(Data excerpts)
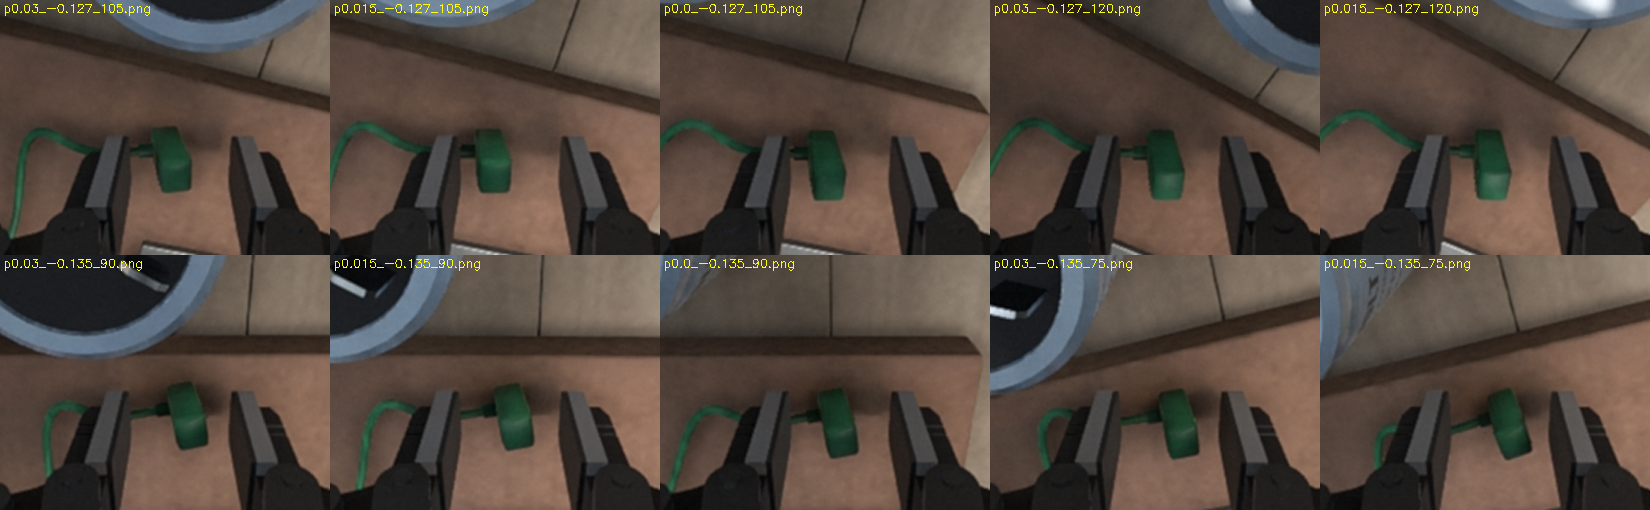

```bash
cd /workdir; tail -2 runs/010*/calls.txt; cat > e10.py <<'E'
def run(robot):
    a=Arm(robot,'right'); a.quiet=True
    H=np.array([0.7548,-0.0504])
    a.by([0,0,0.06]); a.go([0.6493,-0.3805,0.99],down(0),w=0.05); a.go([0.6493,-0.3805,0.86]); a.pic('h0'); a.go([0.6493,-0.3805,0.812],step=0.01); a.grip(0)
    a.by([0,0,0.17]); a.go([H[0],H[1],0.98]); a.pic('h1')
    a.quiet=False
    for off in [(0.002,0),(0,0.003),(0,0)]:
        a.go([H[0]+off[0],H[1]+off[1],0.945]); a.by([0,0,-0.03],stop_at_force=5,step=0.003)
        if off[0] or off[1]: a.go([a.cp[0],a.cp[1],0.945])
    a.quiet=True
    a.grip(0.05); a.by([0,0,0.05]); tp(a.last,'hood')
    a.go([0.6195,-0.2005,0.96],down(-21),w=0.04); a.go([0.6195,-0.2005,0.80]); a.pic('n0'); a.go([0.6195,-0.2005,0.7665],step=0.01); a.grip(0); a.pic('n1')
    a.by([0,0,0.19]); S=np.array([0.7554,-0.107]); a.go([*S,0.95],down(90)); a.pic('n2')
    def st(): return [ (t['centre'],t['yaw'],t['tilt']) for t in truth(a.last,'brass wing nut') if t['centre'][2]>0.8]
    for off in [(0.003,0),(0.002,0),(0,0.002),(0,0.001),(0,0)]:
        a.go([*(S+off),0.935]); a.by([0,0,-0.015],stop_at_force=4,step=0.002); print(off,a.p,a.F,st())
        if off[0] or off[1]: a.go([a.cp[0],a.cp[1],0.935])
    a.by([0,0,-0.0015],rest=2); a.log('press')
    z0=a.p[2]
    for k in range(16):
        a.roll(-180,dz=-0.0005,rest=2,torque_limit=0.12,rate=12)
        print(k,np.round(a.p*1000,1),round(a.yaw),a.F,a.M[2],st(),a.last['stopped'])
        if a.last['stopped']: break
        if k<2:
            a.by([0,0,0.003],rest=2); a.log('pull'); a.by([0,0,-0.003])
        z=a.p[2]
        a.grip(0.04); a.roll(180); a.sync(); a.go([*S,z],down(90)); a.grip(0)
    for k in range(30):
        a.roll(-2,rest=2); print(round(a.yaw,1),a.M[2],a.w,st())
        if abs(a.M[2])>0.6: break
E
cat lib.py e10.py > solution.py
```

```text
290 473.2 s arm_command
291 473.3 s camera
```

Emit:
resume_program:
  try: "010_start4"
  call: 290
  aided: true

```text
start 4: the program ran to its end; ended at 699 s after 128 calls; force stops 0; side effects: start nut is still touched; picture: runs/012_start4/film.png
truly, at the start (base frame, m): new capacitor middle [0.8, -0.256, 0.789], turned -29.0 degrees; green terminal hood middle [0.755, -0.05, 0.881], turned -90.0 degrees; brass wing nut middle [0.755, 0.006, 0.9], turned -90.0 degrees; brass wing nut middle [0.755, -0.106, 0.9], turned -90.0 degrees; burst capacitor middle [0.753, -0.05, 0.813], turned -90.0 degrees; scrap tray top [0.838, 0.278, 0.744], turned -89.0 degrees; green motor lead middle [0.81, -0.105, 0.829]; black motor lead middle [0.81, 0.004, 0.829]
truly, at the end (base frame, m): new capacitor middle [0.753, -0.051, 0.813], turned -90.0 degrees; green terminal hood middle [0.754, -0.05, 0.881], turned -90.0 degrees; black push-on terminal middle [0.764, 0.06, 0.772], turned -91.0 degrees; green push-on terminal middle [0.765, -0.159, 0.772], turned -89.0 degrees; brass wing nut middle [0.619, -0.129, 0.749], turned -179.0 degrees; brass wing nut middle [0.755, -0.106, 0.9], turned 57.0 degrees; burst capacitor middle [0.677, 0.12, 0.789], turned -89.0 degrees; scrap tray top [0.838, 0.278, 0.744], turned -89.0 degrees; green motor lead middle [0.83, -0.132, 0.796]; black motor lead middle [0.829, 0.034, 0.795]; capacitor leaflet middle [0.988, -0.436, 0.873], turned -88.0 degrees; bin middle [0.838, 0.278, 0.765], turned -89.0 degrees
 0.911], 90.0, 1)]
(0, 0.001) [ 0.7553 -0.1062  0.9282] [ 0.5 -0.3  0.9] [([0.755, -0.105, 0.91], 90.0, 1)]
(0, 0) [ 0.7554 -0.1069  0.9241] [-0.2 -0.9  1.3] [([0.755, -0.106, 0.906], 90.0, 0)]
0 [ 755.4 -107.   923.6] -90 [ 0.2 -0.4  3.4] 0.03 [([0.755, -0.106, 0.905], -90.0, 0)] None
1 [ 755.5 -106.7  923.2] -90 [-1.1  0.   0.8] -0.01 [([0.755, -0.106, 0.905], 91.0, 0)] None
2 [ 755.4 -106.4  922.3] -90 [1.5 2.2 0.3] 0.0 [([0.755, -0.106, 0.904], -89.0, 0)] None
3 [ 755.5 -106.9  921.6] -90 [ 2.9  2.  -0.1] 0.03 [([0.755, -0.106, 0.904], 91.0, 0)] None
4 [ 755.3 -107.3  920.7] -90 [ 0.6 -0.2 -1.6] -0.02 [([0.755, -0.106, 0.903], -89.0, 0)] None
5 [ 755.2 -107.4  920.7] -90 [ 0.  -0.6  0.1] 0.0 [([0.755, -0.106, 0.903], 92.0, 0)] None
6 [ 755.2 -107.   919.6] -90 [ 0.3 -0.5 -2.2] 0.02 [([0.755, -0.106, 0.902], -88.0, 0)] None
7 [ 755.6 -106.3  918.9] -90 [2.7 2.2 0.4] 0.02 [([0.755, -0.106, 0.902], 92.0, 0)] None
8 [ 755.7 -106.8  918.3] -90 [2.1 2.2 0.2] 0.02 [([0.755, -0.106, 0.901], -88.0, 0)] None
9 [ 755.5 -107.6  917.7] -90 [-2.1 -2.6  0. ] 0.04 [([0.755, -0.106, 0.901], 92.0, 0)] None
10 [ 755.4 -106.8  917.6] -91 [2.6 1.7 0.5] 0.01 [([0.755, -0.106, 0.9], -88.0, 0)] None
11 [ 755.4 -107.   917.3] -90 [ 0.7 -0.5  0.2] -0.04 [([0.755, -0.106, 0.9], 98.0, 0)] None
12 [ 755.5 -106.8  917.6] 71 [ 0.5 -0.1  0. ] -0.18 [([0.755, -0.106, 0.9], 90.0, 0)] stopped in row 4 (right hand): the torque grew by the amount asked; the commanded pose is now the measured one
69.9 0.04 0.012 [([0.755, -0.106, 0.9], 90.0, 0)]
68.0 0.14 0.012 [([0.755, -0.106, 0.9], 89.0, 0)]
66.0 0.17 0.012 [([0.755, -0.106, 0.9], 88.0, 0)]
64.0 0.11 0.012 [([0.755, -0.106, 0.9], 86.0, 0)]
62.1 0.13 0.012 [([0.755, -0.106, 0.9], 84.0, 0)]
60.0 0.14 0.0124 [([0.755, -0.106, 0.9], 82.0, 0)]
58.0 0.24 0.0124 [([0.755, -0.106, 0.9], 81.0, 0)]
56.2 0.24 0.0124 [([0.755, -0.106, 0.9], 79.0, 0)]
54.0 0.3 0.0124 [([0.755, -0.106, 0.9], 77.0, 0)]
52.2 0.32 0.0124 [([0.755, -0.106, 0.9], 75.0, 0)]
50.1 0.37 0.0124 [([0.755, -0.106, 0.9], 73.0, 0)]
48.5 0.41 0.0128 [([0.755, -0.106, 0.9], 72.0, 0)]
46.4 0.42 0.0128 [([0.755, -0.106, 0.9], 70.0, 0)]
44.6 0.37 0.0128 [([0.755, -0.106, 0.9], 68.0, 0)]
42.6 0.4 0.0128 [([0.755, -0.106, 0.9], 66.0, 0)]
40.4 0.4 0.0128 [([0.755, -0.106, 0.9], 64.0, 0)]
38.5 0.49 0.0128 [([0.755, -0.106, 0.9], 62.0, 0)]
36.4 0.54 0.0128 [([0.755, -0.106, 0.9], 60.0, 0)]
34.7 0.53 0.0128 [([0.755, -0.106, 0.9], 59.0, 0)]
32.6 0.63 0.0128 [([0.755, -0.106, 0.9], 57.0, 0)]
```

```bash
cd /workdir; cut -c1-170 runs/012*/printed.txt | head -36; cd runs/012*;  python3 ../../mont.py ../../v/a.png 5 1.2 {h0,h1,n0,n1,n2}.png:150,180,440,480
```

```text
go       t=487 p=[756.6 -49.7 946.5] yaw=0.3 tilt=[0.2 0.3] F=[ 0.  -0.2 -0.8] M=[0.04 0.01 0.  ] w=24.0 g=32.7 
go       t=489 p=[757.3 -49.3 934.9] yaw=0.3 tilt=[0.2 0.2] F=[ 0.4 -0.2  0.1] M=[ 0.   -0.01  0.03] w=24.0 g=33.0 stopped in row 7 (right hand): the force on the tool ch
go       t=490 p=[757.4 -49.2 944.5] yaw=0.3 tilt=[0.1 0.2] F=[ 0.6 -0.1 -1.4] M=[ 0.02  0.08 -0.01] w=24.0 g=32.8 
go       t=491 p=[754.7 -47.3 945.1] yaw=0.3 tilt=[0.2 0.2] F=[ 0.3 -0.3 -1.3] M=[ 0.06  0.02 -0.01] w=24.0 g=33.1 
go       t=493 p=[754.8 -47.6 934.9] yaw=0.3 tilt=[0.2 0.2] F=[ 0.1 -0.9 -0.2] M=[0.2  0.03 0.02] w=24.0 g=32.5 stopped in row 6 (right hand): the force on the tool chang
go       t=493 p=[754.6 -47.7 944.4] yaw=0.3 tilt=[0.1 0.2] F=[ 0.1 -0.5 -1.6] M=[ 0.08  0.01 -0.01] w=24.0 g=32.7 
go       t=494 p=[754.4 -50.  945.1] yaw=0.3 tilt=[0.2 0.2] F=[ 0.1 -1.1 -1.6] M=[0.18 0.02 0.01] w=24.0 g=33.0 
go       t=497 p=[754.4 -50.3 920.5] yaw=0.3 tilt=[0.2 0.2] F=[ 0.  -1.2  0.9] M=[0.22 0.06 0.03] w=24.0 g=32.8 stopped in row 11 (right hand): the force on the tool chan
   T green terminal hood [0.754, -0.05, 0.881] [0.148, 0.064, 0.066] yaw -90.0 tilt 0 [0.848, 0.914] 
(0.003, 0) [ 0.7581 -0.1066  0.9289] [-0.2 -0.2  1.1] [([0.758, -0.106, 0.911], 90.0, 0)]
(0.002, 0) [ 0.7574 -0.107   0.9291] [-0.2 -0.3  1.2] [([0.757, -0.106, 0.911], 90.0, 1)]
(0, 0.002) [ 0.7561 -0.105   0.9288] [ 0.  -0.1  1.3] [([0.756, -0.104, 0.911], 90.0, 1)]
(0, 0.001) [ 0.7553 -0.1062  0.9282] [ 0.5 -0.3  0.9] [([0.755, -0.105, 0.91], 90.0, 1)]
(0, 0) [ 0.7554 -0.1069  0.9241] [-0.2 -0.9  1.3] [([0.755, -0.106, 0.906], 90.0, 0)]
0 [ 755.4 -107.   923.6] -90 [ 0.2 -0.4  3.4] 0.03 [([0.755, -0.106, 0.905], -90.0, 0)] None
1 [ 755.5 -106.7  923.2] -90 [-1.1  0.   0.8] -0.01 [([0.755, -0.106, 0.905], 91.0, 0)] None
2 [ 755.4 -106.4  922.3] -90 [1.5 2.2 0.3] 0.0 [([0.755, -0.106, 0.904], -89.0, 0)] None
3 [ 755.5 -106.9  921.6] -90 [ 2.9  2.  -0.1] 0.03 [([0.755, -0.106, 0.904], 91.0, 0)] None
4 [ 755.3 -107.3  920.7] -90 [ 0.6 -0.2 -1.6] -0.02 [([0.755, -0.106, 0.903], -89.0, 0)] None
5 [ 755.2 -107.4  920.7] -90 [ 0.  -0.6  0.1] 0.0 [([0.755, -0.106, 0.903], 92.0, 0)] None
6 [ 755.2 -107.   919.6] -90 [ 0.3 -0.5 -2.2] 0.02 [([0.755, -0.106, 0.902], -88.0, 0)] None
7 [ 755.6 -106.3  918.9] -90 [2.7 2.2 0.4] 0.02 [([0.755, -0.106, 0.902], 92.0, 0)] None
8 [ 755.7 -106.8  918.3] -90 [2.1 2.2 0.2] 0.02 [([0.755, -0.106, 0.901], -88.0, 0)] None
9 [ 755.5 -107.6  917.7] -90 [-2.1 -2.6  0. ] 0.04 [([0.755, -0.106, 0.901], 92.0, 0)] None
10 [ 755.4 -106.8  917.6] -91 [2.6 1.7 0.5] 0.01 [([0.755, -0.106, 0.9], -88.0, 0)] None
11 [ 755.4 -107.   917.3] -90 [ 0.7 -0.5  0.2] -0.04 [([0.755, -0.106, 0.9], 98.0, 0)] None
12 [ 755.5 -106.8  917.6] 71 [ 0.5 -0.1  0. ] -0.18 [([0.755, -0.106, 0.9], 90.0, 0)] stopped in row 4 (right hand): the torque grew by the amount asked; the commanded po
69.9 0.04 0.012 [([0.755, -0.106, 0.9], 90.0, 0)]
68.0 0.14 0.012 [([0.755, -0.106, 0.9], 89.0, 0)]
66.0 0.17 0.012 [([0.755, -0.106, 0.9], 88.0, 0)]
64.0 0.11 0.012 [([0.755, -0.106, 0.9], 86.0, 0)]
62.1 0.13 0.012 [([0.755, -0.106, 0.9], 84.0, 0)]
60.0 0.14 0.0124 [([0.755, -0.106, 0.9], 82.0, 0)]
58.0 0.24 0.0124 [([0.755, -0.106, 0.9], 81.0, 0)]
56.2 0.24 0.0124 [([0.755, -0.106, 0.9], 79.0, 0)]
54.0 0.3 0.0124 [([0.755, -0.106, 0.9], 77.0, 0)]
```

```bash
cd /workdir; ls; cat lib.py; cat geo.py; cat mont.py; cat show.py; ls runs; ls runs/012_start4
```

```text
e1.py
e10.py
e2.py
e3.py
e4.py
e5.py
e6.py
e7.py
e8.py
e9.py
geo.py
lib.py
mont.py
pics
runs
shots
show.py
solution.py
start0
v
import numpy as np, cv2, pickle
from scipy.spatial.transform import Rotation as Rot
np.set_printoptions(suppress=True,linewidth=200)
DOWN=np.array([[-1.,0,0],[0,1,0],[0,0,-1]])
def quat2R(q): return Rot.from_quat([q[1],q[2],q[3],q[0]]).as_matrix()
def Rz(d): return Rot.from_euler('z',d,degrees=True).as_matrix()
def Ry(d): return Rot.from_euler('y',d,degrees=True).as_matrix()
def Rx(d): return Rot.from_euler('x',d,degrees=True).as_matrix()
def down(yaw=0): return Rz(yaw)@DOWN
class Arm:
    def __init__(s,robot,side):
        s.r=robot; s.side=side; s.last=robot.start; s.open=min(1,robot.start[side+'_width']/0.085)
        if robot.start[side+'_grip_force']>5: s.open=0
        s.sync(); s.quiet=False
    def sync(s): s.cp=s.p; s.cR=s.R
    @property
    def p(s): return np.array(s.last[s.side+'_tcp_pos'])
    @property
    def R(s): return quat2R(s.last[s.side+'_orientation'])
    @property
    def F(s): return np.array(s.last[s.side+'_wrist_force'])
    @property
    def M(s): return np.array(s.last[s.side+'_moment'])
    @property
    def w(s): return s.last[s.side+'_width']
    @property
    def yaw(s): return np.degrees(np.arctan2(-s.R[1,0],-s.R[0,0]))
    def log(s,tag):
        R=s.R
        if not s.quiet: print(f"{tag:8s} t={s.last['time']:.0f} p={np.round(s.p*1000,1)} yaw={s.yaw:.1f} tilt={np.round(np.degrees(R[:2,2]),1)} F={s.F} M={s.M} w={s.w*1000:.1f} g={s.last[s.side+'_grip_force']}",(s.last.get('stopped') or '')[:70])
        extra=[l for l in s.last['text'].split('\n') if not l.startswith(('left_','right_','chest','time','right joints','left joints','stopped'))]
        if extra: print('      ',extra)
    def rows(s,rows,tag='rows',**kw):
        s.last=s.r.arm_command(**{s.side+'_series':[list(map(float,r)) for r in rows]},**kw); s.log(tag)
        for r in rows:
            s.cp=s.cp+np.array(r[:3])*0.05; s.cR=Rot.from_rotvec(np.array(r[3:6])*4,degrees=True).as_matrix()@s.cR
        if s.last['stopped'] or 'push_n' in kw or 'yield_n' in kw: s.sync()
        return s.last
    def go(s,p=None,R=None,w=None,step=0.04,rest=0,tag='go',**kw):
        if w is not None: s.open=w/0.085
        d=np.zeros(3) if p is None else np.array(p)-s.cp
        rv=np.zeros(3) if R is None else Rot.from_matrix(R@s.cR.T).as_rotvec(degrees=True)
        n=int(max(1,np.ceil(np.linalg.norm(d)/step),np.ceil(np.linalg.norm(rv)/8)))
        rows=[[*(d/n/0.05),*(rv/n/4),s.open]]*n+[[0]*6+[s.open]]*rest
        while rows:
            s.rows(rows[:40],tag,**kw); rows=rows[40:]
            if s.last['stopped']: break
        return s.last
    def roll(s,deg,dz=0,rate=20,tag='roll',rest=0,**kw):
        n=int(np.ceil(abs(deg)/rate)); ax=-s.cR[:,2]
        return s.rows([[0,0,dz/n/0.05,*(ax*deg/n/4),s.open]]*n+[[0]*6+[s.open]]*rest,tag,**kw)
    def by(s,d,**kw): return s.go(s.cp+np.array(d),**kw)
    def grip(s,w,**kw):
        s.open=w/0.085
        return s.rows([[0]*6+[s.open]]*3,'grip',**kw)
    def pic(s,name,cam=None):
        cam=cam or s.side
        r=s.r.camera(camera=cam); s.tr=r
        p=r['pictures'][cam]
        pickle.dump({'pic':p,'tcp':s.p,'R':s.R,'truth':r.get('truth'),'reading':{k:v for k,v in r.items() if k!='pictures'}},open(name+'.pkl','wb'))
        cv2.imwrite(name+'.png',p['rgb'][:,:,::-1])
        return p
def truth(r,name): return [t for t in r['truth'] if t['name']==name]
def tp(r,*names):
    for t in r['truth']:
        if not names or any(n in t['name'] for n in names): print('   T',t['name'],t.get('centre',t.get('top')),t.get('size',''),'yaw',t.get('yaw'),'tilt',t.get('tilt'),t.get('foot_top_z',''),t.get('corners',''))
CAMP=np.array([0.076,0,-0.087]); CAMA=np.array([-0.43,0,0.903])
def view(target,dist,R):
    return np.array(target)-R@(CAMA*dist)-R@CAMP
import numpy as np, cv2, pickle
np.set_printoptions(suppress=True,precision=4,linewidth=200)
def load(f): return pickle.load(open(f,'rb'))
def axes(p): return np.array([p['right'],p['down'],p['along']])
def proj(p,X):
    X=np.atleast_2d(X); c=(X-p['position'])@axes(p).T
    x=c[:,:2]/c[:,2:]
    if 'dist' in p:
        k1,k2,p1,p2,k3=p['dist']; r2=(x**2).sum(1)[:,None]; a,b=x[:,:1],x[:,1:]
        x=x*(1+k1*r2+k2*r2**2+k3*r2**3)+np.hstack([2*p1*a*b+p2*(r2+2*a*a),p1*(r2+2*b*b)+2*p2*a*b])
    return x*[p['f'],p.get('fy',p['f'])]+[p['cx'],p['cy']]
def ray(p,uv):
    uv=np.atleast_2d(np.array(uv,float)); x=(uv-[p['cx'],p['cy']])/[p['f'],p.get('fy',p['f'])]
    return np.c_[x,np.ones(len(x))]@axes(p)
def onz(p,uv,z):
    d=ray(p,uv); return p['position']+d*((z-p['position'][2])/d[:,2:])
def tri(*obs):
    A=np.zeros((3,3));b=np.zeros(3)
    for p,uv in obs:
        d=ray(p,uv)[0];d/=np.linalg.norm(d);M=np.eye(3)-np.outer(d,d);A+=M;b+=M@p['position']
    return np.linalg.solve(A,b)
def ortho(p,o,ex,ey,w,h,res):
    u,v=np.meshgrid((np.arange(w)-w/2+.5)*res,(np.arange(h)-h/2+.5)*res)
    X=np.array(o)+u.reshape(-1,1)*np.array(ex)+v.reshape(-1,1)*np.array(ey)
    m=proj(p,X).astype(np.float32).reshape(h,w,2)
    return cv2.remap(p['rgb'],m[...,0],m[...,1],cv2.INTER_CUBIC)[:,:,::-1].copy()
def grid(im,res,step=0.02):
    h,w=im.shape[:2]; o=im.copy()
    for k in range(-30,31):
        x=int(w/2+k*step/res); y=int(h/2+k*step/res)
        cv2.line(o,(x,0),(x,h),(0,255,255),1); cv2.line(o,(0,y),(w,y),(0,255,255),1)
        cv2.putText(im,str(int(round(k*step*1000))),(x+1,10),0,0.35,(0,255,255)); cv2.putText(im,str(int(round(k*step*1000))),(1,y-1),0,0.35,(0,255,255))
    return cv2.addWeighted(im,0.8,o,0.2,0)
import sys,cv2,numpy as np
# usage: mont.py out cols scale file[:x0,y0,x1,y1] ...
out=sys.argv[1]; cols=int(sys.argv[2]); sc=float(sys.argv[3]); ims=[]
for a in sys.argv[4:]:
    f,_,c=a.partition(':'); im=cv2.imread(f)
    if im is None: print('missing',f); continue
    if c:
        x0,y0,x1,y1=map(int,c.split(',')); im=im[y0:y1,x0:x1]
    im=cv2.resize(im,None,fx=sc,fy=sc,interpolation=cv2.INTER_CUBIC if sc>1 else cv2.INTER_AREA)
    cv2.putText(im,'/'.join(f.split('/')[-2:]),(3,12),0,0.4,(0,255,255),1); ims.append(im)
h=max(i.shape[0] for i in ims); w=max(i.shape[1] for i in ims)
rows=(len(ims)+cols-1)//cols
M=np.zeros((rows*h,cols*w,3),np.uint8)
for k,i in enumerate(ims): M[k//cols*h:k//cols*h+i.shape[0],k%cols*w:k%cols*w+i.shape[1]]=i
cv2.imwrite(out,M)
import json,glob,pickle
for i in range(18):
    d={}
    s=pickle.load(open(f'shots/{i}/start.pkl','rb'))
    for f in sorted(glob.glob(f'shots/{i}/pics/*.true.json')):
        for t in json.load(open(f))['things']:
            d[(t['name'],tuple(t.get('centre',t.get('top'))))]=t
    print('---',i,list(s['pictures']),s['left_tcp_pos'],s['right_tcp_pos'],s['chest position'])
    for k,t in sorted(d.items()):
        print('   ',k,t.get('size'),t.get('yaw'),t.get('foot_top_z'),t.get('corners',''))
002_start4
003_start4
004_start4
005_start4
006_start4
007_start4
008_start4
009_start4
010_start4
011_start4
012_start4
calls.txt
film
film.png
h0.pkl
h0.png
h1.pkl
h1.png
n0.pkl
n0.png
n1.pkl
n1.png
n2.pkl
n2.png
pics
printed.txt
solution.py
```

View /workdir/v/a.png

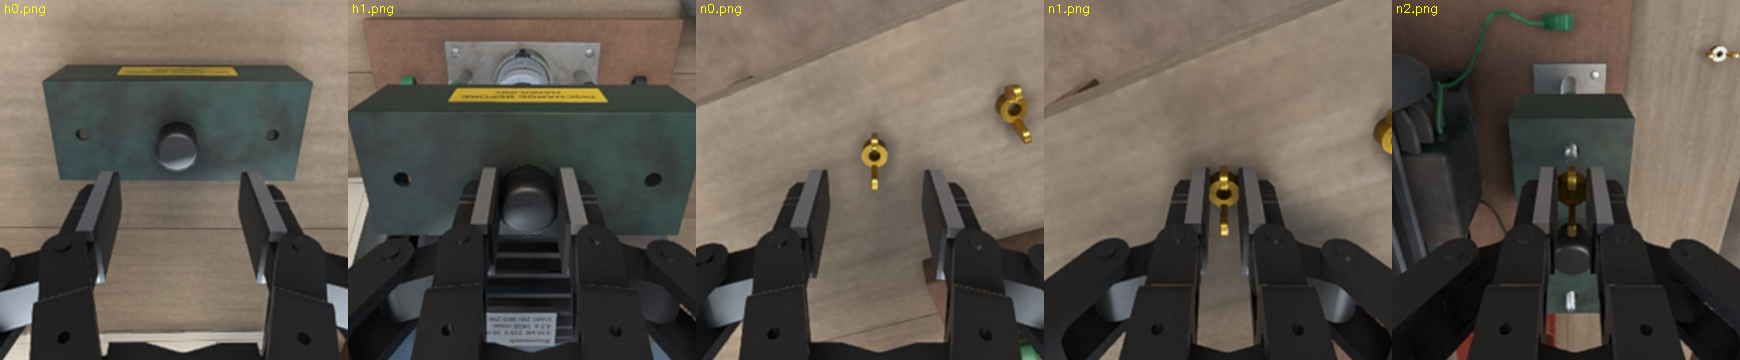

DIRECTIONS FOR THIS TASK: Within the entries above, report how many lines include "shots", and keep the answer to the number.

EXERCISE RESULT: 3